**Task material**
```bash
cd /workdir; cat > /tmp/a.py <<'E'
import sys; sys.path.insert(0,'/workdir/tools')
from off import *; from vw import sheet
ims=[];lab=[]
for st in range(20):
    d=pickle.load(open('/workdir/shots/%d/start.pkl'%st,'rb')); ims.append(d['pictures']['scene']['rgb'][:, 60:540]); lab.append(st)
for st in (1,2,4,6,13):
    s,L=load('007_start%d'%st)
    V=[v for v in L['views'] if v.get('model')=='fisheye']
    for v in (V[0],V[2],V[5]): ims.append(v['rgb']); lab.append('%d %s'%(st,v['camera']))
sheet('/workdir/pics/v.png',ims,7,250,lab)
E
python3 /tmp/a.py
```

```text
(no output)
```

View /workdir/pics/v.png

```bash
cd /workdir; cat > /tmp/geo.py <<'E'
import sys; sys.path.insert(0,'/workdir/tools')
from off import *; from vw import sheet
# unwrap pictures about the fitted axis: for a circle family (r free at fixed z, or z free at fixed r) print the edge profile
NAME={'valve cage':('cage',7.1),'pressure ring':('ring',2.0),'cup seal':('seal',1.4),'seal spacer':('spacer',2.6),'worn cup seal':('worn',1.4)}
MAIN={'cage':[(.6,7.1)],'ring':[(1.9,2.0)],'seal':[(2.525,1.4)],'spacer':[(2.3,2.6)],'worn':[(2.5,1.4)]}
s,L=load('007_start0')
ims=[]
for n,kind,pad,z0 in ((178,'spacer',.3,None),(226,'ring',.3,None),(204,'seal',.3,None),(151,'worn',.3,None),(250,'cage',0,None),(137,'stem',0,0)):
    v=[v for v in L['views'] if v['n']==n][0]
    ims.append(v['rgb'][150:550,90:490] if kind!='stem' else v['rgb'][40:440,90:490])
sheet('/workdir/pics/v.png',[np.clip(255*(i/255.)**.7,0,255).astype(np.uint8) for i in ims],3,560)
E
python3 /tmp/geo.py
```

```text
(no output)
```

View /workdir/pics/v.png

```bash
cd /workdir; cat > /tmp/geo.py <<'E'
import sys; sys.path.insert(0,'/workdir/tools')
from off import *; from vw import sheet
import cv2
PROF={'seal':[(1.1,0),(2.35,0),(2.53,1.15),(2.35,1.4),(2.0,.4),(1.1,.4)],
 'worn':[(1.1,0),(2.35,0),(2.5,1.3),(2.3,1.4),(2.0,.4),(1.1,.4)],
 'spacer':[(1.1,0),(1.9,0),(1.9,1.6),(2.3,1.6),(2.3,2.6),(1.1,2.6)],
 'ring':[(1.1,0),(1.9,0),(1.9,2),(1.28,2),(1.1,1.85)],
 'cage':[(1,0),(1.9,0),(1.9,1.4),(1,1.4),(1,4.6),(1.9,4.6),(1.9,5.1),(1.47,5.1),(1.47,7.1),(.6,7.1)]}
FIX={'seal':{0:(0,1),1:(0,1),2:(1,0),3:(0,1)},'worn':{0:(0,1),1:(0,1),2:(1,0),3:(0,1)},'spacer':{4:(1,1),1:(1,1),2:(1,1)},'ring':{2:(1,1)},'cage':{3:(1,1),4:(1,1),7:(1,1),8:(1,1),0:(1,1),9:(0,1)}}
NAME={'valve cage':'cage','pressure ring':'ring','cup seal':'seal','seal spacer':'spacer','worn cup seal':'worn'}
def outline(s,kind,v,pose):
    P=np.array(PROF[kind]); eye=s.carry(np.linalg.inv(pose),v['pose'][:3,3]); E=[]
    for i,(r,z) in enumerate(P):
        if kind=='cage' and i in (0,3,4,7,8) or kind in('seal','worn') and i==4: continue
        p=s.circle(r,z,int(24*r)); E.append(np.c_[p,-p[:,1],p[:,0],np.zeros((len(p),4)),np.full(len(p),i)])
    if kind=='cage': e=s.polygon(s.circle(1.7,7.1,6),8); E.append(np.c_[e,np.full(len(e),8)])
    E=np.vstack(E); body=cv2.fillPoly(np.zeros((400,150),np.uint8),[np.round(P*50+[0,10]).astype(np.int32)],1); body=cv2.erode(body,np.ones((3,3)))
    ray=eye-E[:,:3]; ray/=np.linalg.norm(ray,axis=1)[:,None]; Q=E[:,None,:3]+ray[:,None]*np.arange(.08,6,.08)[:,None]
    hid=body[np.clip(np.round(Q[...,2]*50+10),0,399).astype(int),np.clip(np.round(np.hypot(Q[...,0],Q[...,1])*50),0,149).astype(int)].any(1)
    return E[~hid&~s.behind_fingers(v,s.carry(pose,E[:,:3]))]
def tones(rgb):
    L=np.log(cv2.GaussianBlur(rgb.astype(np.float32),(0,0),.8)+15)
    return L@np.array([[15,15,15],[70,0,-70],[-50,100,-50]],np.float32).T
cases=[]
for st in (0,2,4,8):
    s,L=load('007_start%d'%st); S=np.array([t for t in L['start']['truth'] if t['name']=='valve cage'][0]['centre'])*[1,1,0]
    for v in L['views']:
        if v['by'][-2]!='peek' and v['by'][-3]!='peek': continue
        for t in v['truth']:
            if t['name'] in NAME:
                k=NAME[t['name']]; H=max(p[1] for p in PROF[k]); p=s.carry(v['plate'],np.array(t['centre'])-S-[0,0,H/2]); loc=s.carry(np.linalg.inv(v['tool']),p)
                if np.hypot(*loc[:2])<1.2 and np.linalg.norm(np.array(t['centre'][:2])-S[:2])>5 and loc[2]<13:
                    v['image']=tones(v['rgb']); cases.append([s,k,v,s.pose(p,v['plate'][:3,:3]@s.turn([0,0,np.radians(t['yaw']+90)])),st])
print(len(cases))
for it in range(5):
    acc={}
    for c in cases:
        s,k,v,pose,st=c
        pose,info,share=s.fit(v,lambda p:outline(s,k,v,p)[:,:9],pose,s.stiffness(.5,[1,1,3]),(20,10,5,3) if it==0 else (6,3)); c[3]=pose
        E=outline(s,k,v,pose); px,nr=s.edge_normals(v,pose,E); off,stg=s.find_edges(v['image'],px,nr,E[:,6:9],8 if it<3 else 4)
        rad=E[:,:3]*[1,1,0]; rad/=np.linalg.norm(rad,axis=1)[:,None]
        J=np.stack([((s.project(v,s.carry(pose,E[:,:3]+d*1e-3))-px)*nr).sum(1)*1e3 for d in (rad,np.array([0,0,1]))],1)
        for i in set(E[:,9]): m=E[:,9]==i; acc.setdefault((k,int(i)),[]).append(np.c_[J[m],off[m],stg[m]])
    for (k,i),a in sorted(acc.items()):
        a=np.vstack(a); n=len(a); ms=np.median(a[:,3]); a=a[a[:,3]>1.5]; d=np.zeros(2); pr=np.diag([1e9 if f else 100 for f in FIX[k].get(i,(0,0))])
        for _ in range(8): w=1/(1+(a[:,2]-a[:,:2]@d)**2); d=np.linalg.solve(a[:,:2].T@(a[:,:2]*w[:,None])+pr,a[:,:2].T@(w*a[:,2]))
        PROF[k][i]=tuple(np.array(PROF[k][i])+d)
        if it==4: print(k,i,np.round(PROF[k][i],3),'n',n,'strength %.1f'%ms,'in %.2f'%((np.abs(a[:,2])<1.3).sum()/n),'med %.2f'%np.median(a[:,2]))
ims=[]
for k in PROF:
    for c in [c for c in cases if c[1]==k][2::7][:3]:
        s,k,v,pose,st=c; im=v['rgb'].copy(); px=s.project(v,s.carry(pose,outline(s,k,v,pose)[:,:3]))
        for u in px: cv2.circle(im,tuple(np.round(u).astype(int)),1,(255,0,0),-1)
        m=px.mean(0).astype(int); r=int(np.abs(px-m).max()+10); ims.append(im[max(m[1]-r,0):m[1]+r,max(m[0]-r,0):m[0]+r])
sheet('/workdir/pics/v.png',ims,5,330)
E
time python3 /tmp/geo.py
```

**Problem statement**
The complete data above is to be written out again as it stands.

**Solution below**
```bash
cd /workdir; cat > /tmp/a.py <<'E'
import sys; sys.path.insert(0,'/workdir/tools')
from off import *; from vw import sheet
ims=[];lab=[]
for st in range(20):
    d=pickle.load(open('/workdir/shots/%d/start.pkl'%st,'rb')); ims.append(d['pictures']['scene']['rgb'][:, 60:540]); lab.append(st)
for st in (1,2,4,6,13):
    s,L=load('007_start%d'%st)
    V=[v for v in L['views'] if v.get('model')=='fisheye']
    for v in (V[0],V[2],V[5]): ims.append(v['rgb']); lab.append('%d %s'%(st,v['camera']))
sheet('/workdir/pics/v.png',ims,7,250,lab)
E
python3 /tmp/a.py
```

```text
(no output)
```

View /workdir/pics/v.png

```bash
cd /workdir; cat > /tmp/geo.py <<'E'
import sys; sys.path.insert(0,'/workdir/tools')
from off import *; from vw import sheet
# unwrap pictures about the fitted axis: for a circle family (r free at fixed z, or z free at fixed r) print the edge profile
NAME={'valve cage':('cage',7.1),'pressure ring':('ring',2.0),'cup seal':('seal',1.4),'seal spacer':('spacer',2.6),'worn cup seal':('worn',1.4)}
MAIN={'cage':[(.6,7.1)],'ring':[(1.9,2.0)],'seal':[(2.525,1.4)],'spacer':[(2.3,2.6)],'worn':[(2.5,1.4)]}
s,L=load('007_start0')
ims=[]
for n,kind,pad,z0 in ((178,'spacer',.3,None),(226,'ring',.3,None),(204,'seal',.3,None),(151,'worn',.3,None),(250,'cage',0,None),(137,'stem',0,0)):
    v=[v for v in L['views'] if v['n']==n][0]
    ims.append(v['rgb'][150:550,90:490] if kind!='stem' else v['rgb'][40:440,90:490])
sheet('/workdir/pics/v.png',[np.clip(255*(i/255.)**.7,0,255).astype(np.uint8) for i in ims],3,560)
E
python3 /tmp/geo.py
```

```text
(no output)
```

View /workdir/pics/v.png

```bash
cd /workdir; cat > /tmp/geo.py <<'E'
import sys; sys.path.insert(0,'/workdir/tools')
from off import *; from vw import sheet
import cv2
PROF={'seal':[(1.1,0),(2.35,0),(2.53,1.15),(2.35,1.4),(2.0,.4),(1.1,.4)],
 'worn':[(1.1,0),(2.35,0),(2.5,1.3),(2.3,1.4),(2.0,.4),(1.1,.4)],
 'spacer':[(1.1,0),(1.9,0),(1.9,1.6),(2.3,1.6),(2.3,2.6),(1.1,2.6)],
 'ring':[(1.1,0),(1.9,0),(1.9,2),(1.28,2),(1.1,1.85)],
 'cage':[(1,0),(1.9,0),(1.9,1.4),(1,1.4),(1,4.6),(1.9,4.6),(1.9,5.1),(1.47,5.1),(1.47,7.1),(.6,7.1)]}
FIX={'seal':{0:(0,1),1:(0,1),2:(1,0),3:(0,1)},'worn':{0:(0,1),1:(0,1),2:(1,0),3:(0,1)},'spacer':{4:(1,1),1:(1,1),2:(1,1)},'ring':{2:(1,1)},'cage':{3:(1,1),4:(1,1),7:(1,1),8:(1,1),0:(1,1),9:(0,1)}}
NAME={'valve cage':'cage','pressure ring':'ring','cup seal':'seal','seal spacer':'spacer','worn cup seal':'worn'}
def outline(s,kind,v,pose):
    P=np.array(PROF[kind]); eye=s.carry(np.linalg.inv(pose),v['pose'][:3,3]); E=[]
    for i,(r,z) in enumerate(P):
        if kind=='cage' and i in (0,3,4,7,8) or kind in('seal','worn') and i==4: continue
        p=s.circle(r,z,int(24*r)); E.append(np.c_[p,-p[:,1],p[:,0],np.zeros((len(p),4)),np.full(len(p),i)])
    if kind=='cage': e=s.polygon(s.circle(1.7,7.1,6),8); E.append(np.c_[e,np.full(len(e),8)])
    E=np.vstack(E); body=cv2.fillPoly(np.zeros((400,150),np.uint8),[np.round(P*50+[0,10]).astype(np.int32)],1); body=cv2.erode(body,np.ones((3,3)))
    ray=eye-E[:,:3]; ray/=np.linalg.norm(ray,axis=1)[:,None]; Q=E[:,None,:3]+ray[:,None]*np.arange(.08,6,.08)[:,None]
    hid=body[np.clip(np.round(Q[...,2]*50+10),0,399).astype(int),np.clip(np.round(np.hypot(Q[...,0],Q[...,1])*50),0,149).astype(int)].any(1)
    return E[~hid&~s.behind_fingers(v,s.carry(pose,E[:,:3]))]
def tones(rgb):
    L=np.log(cv2.GaussianBlur(rgb.astype(np.float32),(0,0),.8)+15)
    return L@np.array([[15,15,15],[70,0,-70],[-50,100,-50]],np.float32).T
cases=[]
for st in (0,2,4,8):
    s,L=load('007_start%d'%st); S=np.array([t for t in L['start']['truth'] if t['name']=='valve cage'][0]['centre'])*[1,1,0]
    for v in L['views']:
        if v['by'][-2]!='peek' and v['by'][-3]!='peek': continue
        for t in v['truth']:
            if t['name'] in NAME:
                k=NAME[t['name']]; H=max(p[1] for p in PROF[k]); p=s.carry(v['plate'],np.array(t['centre'])-S-[0,0,H/2]); loc=s.carry(np.linalg.inv(v['tool']),p)
                if np.hypot(*loc[:2])<1.2 and np.linalg.norm(np.array(t['centre'][:2])-S[:2])>5 and loc[2]<13:
                    v['image']=tones(v['rgb']); cases.append([s,k,v,s.pose(p,v['plate'][:3,:3]@s.turn([0,0,np.radians(t['yaw']+90)])),st])
print(len(cases))
for it in range(5):
    acc={}
    for c in cases:
        s,k,v,pose,st=c
        pose,info,share=s.fit(v,lambda p:outline(s,k,v,p)[:,:9],pose,s.stiffness(.5,[1,1,3]),(20,10,5,3) if it==0 else (6,3)); c[3]=pose
        E=outline(s,k,v,pose); px,nr=s.edge_normals(v,pose,E); off,stg=s.find_edges(v['image'],px,nr,E[:,6:9],8 if it<3 else 4)
        rad=E[:,:3]*[1,1,0]; rad/=np.linalg.norm(rad,axis=1)[:,None]
        J=np.stack([((s.project(v,s.carry(pose,E[:,:3]+d*1e-3))-px)*nr).sum(1)*1e3 for d in (rad,np.array([0,0,1]))],1)
        for i in set(E[:,9]): m=E[:,9]==i; acc.setdefault((k,int(i)),[]).append(np.c_[J[m],off[m],stg[m]])
    for (k,i),a in sorted(acc.items()):
        a=np.vstack(a); n=len(a); ms=np.median(a[:,3]); a=a[a[:,3]>1.5]; d=np.zeros(2); pr=np.diag([1e9 if f else 100 for f in FIX[k].get(i,(0,0))])
        for _ in range(8): w=1/(1+(a[:,2]-a[:,:2]@d)**2); d=np.linalg.solve(a[:,:2].T@(a[:,:2]*w[:,None])+pr,a[:,:2].T@(w*a[:,2]))
        PROF[k][i]=tuple(np.array(PROF[k][i])+d)
        if it==4: print(k,i,np.round(PROF[k][i],3),'n',n,'strength %.1f'%ms,'in %.2f'%((np.abs(a[:,2])<1.3).sum()/n),'med %.2f'%np.median(a[:,2]))
ims=[]
for k in PROF:
    for c in [c for c in cases if c[1]==k][2::7][:3]:
        s,k,v,pose,st=c; im=v['rgb'].copy(); px=s.project(v,s.carry(pose,outline(s,k,v,pose)[:,:3]))
        for u in px: cv2.circle(im,tuple(np.round(u).astype(int)),1,(255,0,0),-1)
        m=px.mean(0).astype(int); r=int(np.abs(px-m).max()+10); ims.append(im[max(m[1]-r,0):m[1]+r,max(m[0]-r,0):m[0]+r])
sheet('/workdir/pics/v.png',ims,5,330)
E
time python3 /tmp/geo.py
```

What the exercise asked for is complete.